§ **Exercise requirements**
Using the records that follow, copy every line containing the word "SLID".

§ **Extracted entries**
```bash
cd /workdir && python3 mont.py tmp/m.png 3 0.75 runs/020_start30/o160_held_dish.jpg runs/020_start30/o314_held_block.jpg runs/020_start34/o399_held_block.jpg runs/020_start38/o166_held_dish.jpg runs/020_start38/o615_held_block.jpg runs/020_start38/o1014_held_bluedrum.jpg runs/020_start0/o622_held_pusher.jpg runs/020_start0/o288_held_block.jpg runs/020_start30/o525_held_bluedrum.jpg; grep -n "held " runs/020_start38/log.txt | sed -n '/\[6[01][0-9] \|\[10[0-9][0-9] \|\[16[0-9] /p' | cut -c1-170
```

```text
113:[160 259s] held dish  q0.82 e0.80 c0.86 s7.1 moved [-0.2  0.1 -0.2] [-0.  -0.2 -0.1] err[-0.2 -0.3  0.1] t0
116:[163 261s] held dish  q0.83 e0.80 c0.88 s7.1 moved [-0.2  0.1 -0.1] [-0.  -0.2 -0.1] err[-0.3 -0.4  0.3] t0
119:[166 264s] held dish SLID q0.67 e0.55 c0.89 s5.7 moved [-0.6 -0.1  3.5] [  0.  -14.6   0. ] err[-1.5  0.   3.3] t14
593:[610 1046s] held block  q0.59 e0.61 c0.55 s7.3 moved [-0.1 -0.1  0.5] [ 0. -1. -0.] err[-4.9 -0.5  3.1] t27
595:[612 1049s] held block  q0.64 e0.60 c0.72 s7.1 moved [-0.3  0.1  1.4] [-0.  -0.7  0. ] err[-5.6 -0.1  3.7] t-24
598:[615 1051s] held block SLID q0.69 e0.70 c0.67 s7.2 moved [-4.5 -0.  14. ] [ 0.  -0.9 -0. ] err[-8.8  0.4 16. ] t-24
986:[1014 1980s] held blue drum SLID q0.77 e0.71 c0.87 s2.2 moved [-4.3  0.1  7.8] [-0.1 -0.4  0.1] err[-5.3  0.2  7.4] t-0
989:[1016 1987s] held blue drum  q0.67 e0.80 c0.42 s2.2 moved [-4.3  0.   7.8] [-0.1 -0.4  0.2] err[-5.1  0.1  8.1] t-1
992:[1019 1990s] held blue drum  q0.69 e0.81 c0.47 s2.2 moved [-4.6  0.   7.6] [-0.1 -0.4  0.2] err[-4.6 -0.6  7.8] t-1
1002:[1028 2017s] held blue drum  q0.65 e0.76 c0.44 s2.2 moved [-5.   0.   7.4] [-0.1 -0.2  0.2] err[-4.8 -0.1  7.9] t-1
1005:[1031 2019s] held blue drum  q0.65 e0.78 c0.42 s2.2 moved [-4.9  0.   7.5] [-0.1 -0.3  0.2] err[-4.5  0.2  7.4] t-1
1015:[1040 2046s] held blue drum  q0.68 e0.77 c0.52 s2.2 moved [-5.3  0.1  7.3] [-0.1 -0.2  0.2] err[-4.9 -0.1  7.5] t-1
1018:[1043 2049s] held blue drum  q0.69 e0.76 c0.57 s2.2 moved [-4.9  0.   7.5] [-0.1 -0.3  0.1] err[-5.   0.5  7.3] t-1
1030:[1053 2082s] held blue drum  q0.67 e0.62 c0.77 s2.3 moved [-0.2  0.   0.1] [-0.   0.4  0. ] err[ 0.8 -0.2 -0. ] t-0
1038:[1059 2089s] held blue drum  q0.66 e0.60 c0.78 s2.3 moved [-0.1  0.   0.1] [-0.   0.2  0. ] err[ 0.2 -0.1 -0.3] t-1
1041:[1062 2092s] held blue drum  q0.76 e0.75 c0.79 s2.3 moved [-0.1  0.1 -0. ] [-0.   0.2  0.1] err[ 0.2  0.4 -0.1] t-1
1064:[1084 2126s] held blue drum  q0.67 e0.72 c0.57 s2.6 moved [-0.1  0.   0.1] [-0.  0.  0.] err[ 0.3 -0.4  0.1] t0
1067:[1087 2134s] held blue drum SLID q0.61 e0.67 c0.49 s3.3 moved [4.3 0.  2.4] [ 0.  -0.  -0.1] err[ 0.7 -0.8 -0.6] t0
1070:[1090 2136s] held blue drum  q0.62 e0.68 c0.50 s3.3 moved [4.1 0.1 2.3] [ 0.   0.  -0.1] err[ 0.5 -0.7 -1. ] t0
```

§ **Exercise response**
119:[166 264s] held dish SLID q0.67 e0.55 c0.89 s5.7 moved [-0.6 -0.1  3.5] [  0.  -14.6   0. ] err[-1.5  0.   3.3] t14
598:[615 1051s] held block SLID q0.69 e0.70 c0.67 s7.2 moved [-4.5 -0.  14. ] [ 0.  -0.9 -0. ] err[-8.8  0.4 16. ] t-24
986:[1014 1980s] held blue drum SLID q0.77 e0.71 c0.87 s2.2 moved [-4.3  0.1  7.8] [-0.1 -0.4  0.1] err[-5.3  0.2  7.4] t-0
1067:[1087 2134s] held blue drum SLID q0.61 e0.67 c0.49 s3.3 moved [4.3 0.  2.4] [ 0.  -0.  -0.1] err[ 0.7 -0.8 -0.6] t0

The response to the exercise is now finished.